ふと気がつくと“集合的無意識”のなかに取り込まれていないか・・

少しは“知るを楽しむ”1年だったかと思う。
過日、NHK-E『知楽』で≪孤高の国民作家 松本清張≫を辻井嵩氏が語っていた。70年代〜80年代にかけ、清張モノを耽読したボクにしては見逃せない番組なので録画し何度も視聴している。
清張作品に共鳴している辻井喬氏の丁寧な語り口と解説に感銘を受けた。
辻井さんの語った言葉で印象的なのは、日本人の持つ“集合的無意識”(Collective Unconsciousness / C.G.ユング)と“非俗”という言葉だ。

清張は集合的無意識から一歩身を引いた孤高の作家だという。
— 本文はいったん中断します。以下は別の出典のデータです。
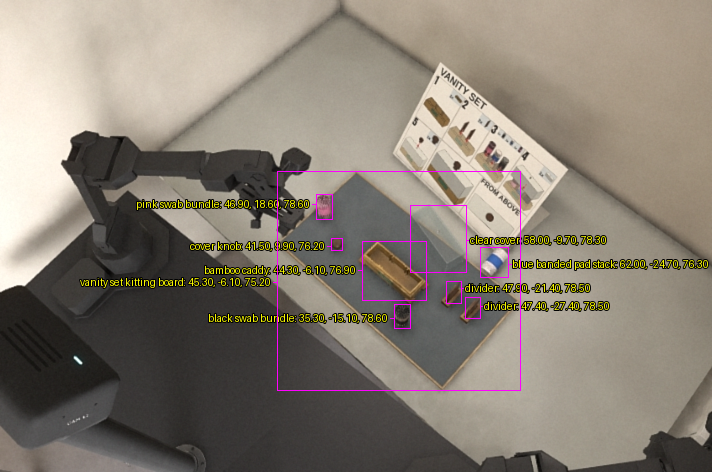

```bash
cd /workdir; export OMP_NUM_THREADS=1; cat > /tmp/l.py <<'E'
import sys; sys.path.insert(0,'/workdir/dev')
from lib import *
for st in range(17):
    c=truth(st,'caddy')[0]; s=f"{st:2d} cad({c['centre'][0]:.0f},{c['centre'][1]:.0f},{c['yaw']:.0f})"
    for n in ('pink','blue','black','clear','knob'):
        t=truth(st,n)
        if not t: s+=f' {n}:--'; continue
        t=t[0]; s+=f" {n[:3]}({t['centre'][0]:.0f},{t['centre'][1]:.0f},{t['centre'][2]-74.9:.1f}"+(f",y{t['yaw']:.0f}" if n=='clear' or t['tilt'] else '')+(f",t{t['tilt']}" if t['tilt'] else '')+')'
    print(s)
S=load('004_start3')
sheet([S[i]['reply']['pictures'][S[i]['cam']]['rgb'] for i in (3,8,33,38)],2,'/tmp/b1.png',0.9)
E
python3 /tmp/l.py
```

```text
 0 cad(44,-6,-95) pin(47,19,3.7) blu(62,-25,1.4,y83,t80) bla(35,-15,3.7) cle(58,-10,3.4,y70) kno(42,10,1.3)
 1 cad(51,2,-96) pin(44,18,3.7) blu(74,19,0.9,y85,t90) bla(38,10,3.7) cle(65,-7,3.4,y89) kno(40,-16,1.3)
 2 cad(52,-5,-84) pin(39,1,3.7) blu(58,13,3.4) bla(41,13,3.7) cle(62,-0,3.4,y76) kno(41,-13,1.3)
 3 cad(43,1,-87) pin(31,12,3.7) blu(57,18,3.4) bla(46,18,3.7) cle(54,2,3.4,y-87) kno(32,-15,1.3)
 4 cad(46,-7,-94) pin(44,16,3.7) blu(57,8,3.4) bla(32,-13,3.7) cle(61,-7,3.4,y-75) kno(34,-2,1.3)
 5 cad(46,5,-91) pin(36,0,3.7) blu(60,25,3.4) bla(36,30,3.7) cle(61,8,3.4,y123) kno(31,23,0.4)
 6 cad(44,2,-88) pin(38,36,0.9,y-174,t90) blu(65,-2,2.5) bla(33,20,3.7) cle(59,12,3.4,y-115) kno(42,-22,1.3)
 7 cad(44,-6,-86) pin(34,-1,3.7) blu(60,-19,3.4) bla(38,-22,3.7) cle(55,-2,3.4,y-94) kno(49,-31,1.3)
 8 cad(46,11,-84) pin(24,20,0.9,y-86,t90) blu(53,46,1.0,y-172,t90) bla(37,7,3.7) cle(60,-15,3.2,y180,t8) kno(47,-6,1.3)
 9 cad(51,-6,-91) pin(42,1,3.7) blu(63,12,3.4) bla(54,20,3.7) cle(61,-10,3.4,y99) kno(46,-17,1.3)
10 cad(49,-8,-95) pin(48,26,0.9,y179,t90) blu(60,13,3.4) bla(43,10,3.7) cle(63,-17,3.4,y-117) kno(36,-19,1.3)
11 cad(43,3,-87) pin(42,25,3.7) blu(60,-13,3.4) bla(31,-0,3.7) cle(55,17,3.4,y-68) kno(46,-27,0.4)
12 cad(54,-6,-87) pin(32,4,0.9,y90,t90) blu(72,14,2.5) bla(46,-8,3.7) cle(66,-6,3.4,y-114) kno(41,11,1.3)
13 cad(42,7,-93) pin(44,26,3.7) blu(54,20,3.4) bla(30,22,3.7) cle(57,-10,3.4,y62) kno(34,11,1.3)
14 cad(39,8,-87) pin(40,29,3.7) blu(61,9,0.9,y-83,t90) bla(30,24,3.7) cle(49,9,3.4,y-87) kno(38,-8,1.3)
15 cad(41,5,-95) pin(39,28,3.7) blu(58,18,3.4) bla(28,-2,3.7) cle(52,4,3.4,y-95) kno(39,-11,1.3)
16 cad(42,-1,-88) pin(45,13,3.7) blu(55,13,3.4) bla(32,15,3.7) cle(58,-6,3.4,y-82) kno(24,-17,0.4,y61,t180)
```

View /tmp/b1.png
孤立すると得てして反俗となり帰属性、つまりある種のグループに属したがるが、清張はそうではない。吉川英治司馬遼太郎のような独自の「史観」を持つことを警戒したという。同感だ。でなければ、清張のタブーへの挑戦はなかっただろう。
世界も変わりつつある。日本もいわゆる冷戦時を引きずった55年体制が崩れた。民主主義が一歩前進したと国民の多くは感じているだろう。が、その中身はどうか。集団的無意識に取り込まれているのではないか。

こうした現代においてこそ、清張の作品の力が改めて必要となろう。そのように辻井さんは締め括っていた。
私事に及ぶが、もう3年前になろうか、お正月の「宮中歌会初め」で畏くも皇族の前で1時間半余り御歌を陪聴する機会を賜った。ボクの前の席に辻井さんが背筋を伸ばして座っておられた。ボクは近年まれに見る緊張に襲われ、身が凍りつく思いだった。
なぜか親近感を覚える辻井喬氏は知る人ぞ知る元Sグループのトップ経営者だった。政治家の秘書も務め、学生時代JCPに属していたこともある。
61年、詩集『異邦人』を出し、69年長編小説『彷徨の季節の中で』を出し、文学経歴をスタートしたようだ。

「まず詩集を出す。それから自伝的な長編小説を書く。これはイギリスの文学者のごく標準的な、と言つて悪ければごくありふれた登場の仕方だつた。・・(その点)辻井喬氏の文学的出発は極めてイギリス文学的である」(丸谷才一氏)
憲法に生かす思想と言葉≫のあとがきで「もう三年戦争が続いていたら、多分僕は『赤紙』によって召集されていただろうと思います。すでに制空権も制海権も連合軍が掌握していたから、海の向こうの戦線に連れていかれることはなかったかもしれませんが、本土決戦ということになれば戦争の最先端に立つことになったに違いません」と述べている辻井さんは、「彷徨の季節の中で」(中公文庫)の序文において次のように語っている---
「生い立ちについて、私が受けた侮蔑は、人間が生きながら味わわなければならない辛さの1つかもしれない。私にとって懐かしい思い出も、それを時の経過に曝してみると、いつも人間関係の亀裂を含んでいた。子供の頃、私の心は災いの影を映していた。戦争は次第に拡がり、やがて世の中の変革があった。それは、外部の動乱ばかりが原因ではない。私のなかに、私の裏切りと私への裏切りについて、想いを巡らさなければならいない部分があった」

そして同書の解説のなかで丸谷才一氏が「・・『彷徨の季節の中で』を見わたしたとき、この文学者の多岐にわたる広い世界を新しい見方でとらへることができるやうな気がする」と評している。
辻井喬氏は誠実で良心的な現代文学者・知識人の一人だと確信する。ボクも辻井さんのように、非俗の清張が“今ありせば”と惜別の念を抱くものの一人だが、社会小説作家と叙情詩人の両面を融合している辻井喬さんへの期待は大きい。